Ela também destaca o papel crucial que o PRB-UERJ desempenhou em tornar a Uerj mais acessível. “Existem documentos que registram a participação do Rompendo Barreiras nas construções das rampas externas da UERJ e a rampa localizada na saída da Rua São Francisco Xavier que leva o nome da Professora Glorinha, os banheiros adaptados há anos, também foi uma das articulações do PRB-UERJ com a prefeitura, tudo isso foi conquistado com a nossa participação ativa”, lembra Valeria.
Futuro do Rompendo Barreiras
Para Flávio e Valeria, o Rompendo Barreiras não é apenas um programa de assistência, mas um espaço institucional de garantia de direitos segundo a Lei Brasileira de Inclusão. “Eu conheci o projeto em 2007, através de um amigo. Desde então, o Rompendo Barreiras se tornou o meu lugar”, conta Flávio.
Apesar das dificuldades, tanto Flávio quanto Valeria estão empenhados em fazer com que o Programa Rompendo Barreiras continue garantindo a acessibilidade e a inclusão de estudantes com deficiência e neurodivergentes na Uerj. “Nós, que temos deficiência aparente, lutamos pelos nossos direitos.
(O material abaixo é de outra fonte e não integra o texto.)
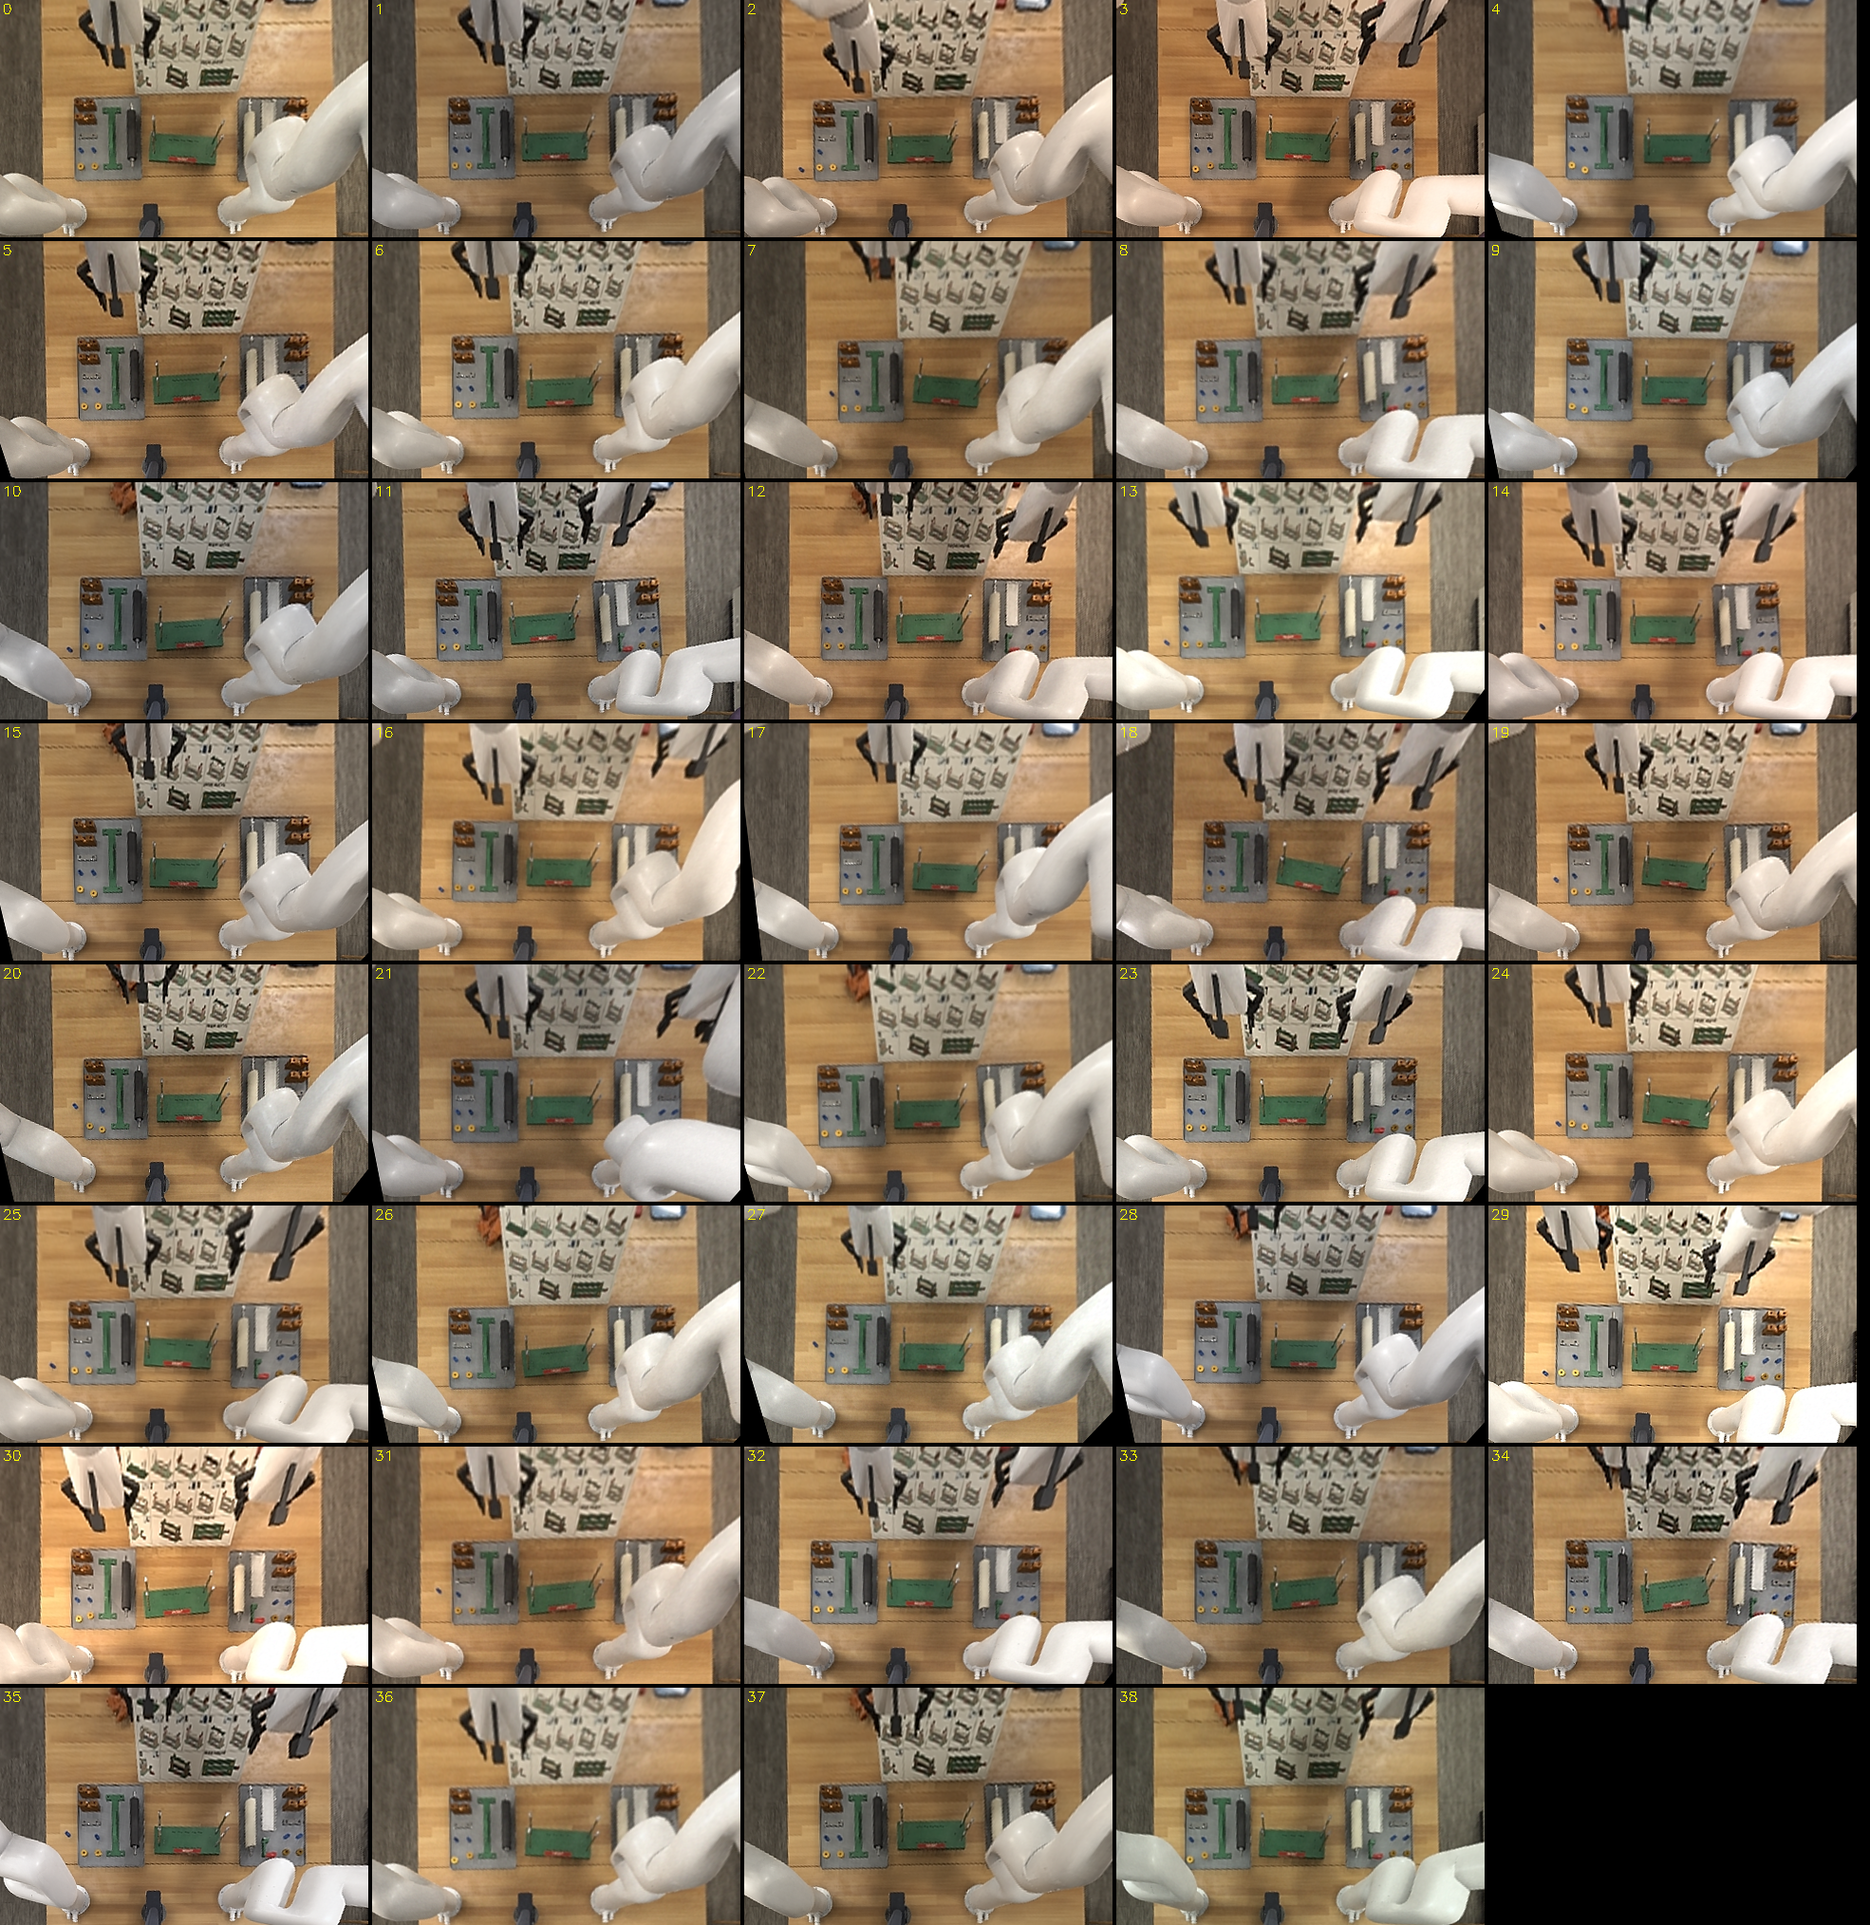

Mas, como eu sempre digo, todos têm uma deficiência. Alguns apenas não a enxergam. E é por isso que precisamos lutar juntos”, conclui Flávio.
Procurada, a PR4 não quis se pronunciar sobre o assunto até a publicação da matéria. Segundo a Professora Valeria, ela foi informada pela assessora da PR4 que foram procurados, mas que indicaram seu nome para essa matéria.